Treatment of a Delayed Hypersensitivity-like Reaction after Second-line Therapy with Dabrafenib-Trametinib: A Case Report

1RS McLaughlin Durham Regional Cancer Center, Lakeridge Health, Oshawa, Canada

2Jagiellonian University Medical College, Krakow, Poland

3Poznan University of Medical Sciences, Poznan, Poland


American Journal of Medical Case Reports. 2022, Vol. 10 No. 5, 140-145
DOI: 10.12691/ajmcr-10-5-6
Copyright © 2022 Science and Education Publishing

Cite this paper:
Rama Koneru, Jahnavi Mundluru, Abdul Subhan. Treatment of a Delayed Hypersensitivity-like Reaction after Second-line Therapy with Dabrafenib-Trametinib: A Case Report. American Journal of Medical Case Reports. 2022; 10(5):140-145. doi: 10.12691/ajmcr-10-5-6.
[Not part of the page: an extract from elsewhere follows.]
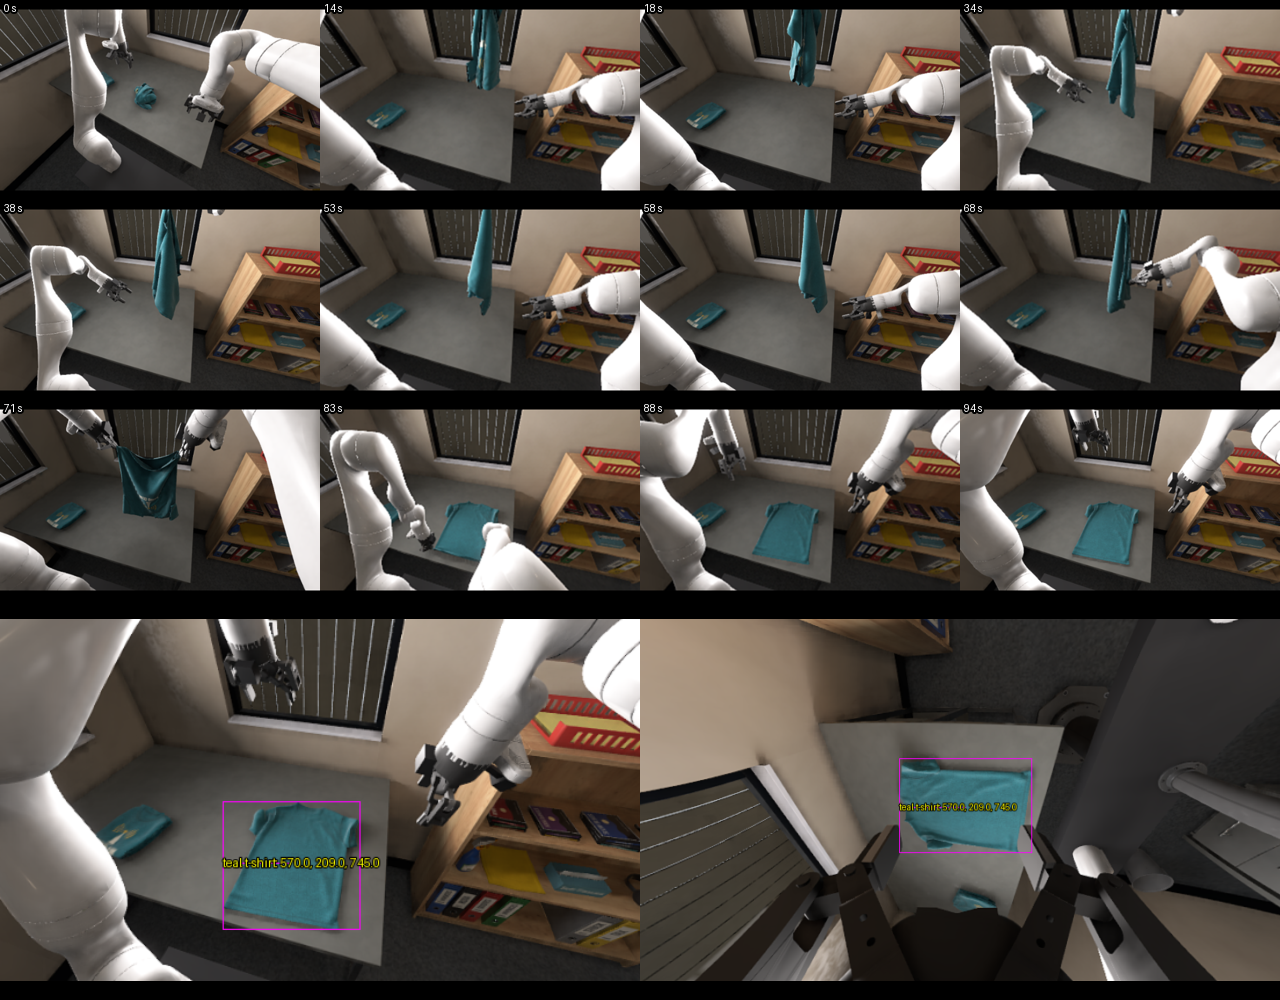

Correspondence to: Rama  Koneru, RS McLaughlin Durham Regional Cancer Center, Lakeridge Health, Oshawa, Canada. Email: rkoneru@lh.ca

Abstract

Melanoma is the third most prevalent skin cancer with the highest mortality rate amongst skin cancers. Recent therapeutic developments have improved its treatment options, however significant toxicity can be a limiting factor. In this report, we describe a case of a rare, delayed hypersensitivity-like reaction after treatment with dabrafenib-trametinib as a second line therapy in a metastatic melanoma patient treated with pembrolizumab initially. A 62-year-old Caucasian male presented with a left axillary mass, which was found to be BRAF V600E positive malignant melanoma upon biopsy. He proceeded to have full axillary node dissection and was scheduled to receive adjuvant immunotherapy with pembrolizumab. However, the treatment was delayed by 3 weeks due to COVID-19. The patient developed subcutaneous metastases within that time. Although he was started on pembrolizumab, the metastases continued to progress. The patient then opted to begin dabrafenib-trametinib and was started on full dose therapy. After two weeks, there was significant reduction of metastases clinically. Two days after the follow-up, he presented to the emergency room with diffuse non-pruritic hives all over the body without any symptoms of angioedema. In addition, there was a sudden increase in size of the subcutaneous metastases. He was treated with 50 mg Benadryl and 50 mg prednisone with almost immediate resolution and discharged on prednisone. Dabrafenib-trametinib was temporarily discontinued. Due to the limited treatment options, the patient was carefully restarted on his dabrafenib-trametinib regimen with slow prednisone tapering. Patient has had an excellent response with complete resolution of his disease with no measurable lesions found on the latest CT scan. After a thorough literature search of OVID Medline + EMBASE, it was concluded that this is a rare presentation and only a few similar cases have been reported. Therefore, health care provider education and strategies for reintroduction of immunotherapy, as presented through a prednisone regimen in this case, is imperative for proper management of adverse events.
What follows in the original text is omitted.